Lo que se ha construido discursivamente en el país es una noción de miedo que socialmente ha llegado a uno de sus puntos más elevados. La vieja estructura política mantenía un control de la violencia que se perdió tras la firma del TLCAN. Llegó el PAN con una visión diferente, “con esa idea de romper los grandes monopolios de la droga, un poco lo que se hizo en Colombia con esas asesorías de Estados Unidos, y se genera el caos. En Colombia rompieron los monopolios pero las drogas siguen por todos lados, solo que se controla porque se dejó en pequeños grupos.

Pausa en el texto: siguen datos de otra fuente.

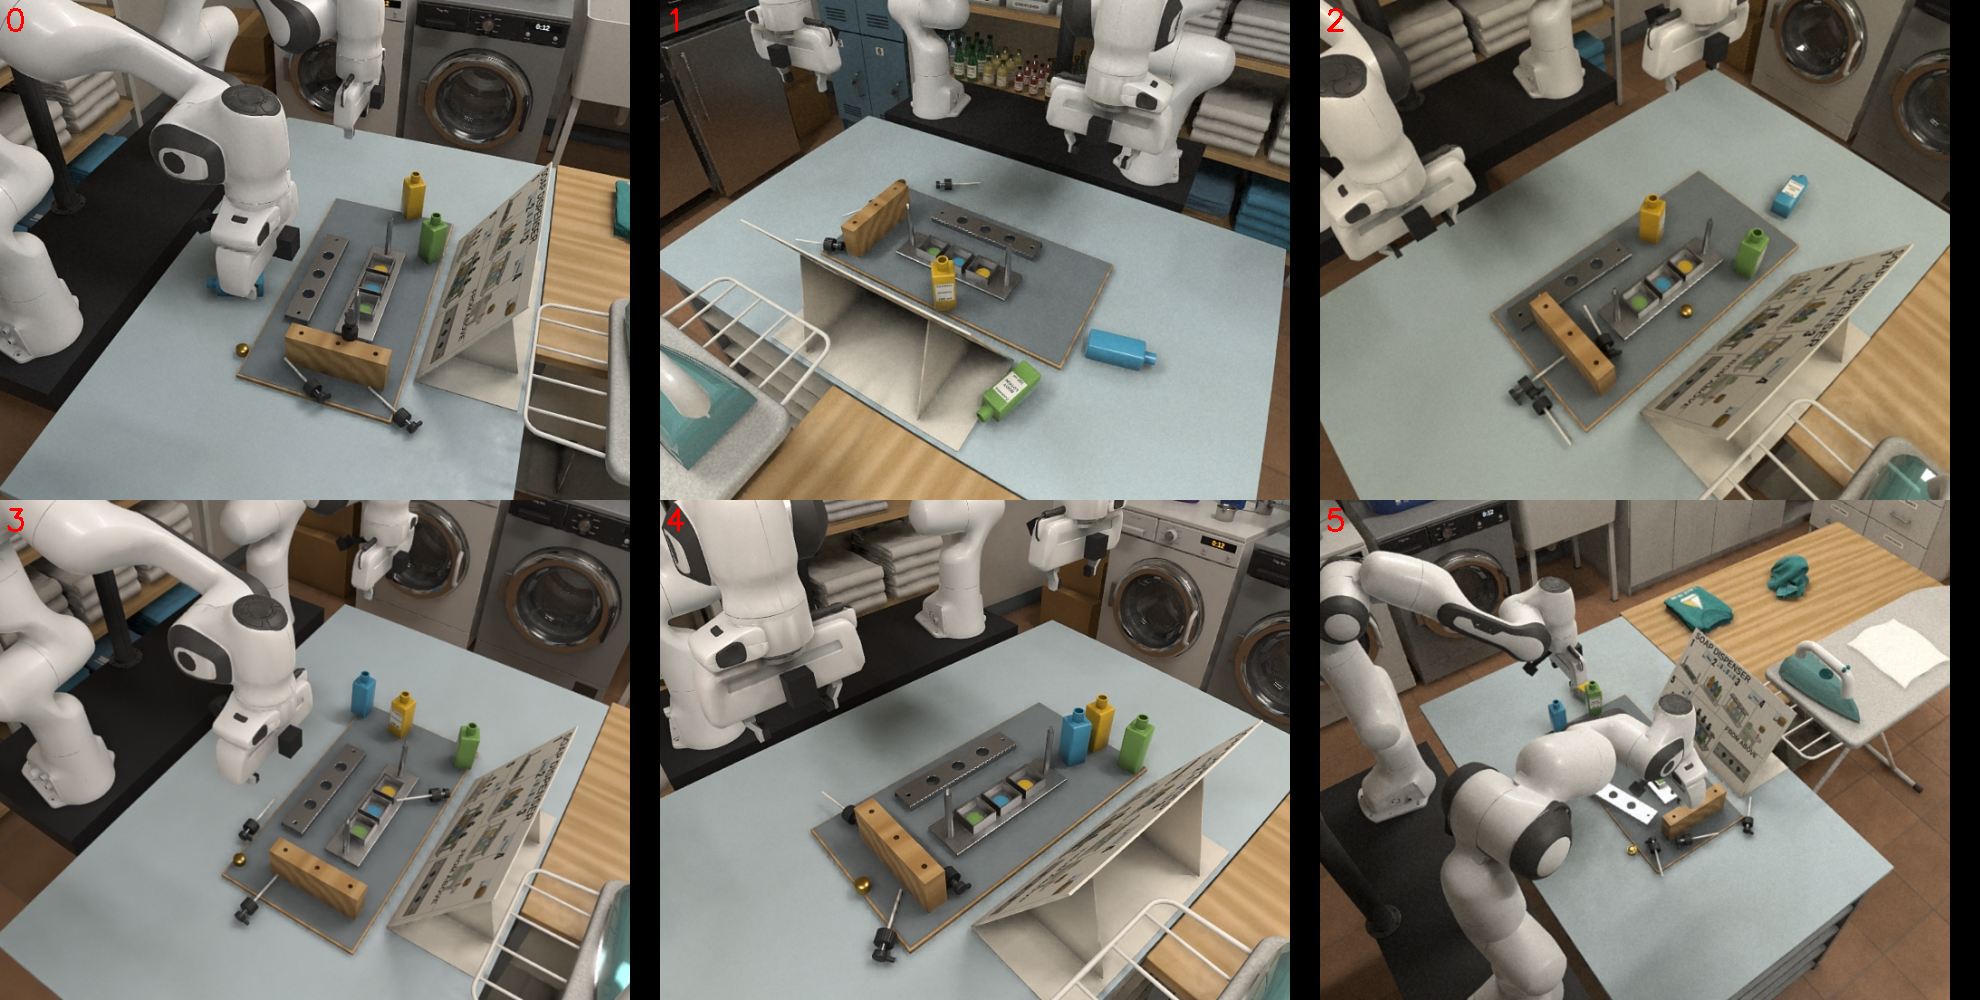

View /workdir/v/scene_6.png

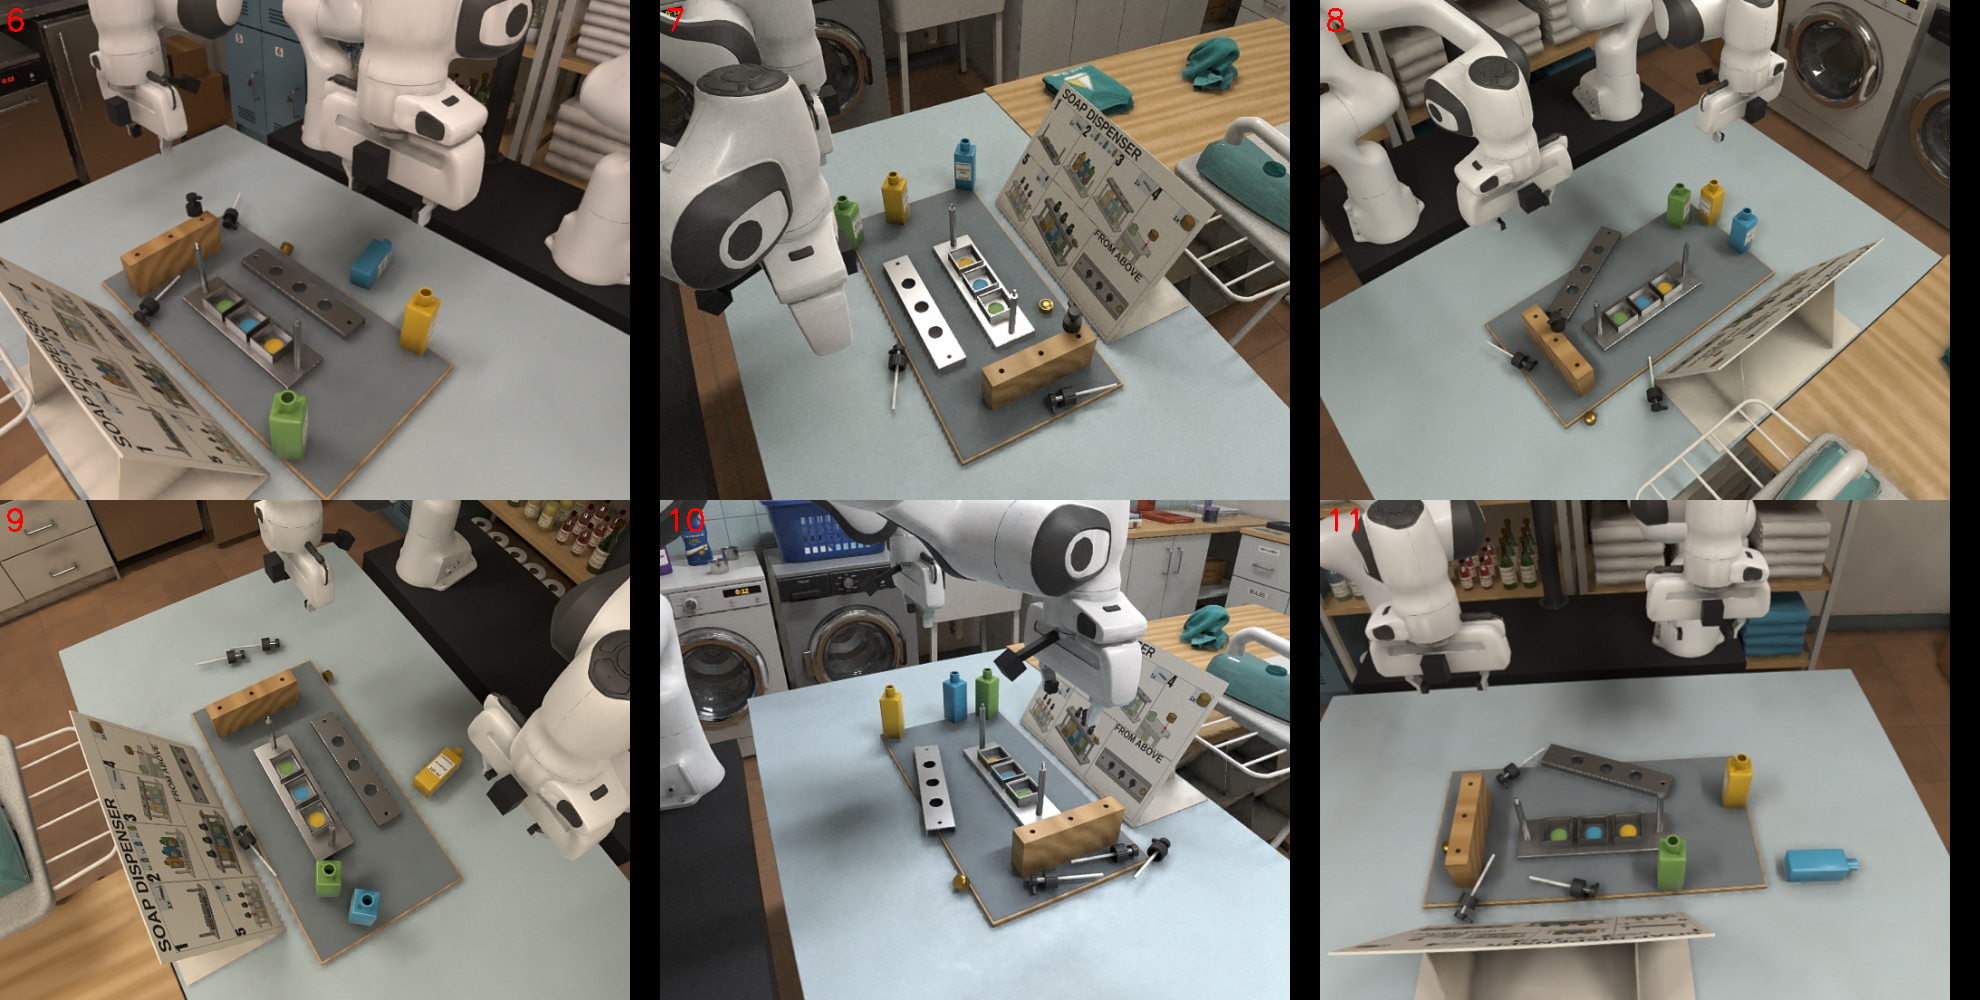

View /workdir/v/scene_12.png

Acá intentaron hacer lo mismo, pero nunca pudieron advertir que, a diferencia de lo que sucedía en Colombia, en donde los grupos narcotraficantes fueron autónomos -y muchos de ellos desprendidos de los grupos disidentes armados-, en México todos estos grupos nacieron a la sombra del Estado y eran parte de esa estructura”.
El descontrol político se convirtió en el descontrol institucional. Y de ahí en descontrol social.
“Vemos esas imágenes, esa información drástica, esas noticias que se dan en la televisión de cómo de pronto las fuerzas militares, los grupos policíacos del estado, de los municipios, son sometidos por grupos de sujetos. Ese es el acabose. No hay autoridad. Entonces con qué autoridad te enfrentas tú cuando dices: me robaron, voy al Ministerio Público. Pues no, ya no hay nadie, ya no hay nada, y eso explica también comportamientos como los que pasaron en Guerrero, con la niña: la omisión por parte del Estado. Ni la Guardia Nacional, ni la policía estatal, ni la Policía Municipal metieron las manos. Eso también es parte de la violencia electoral”.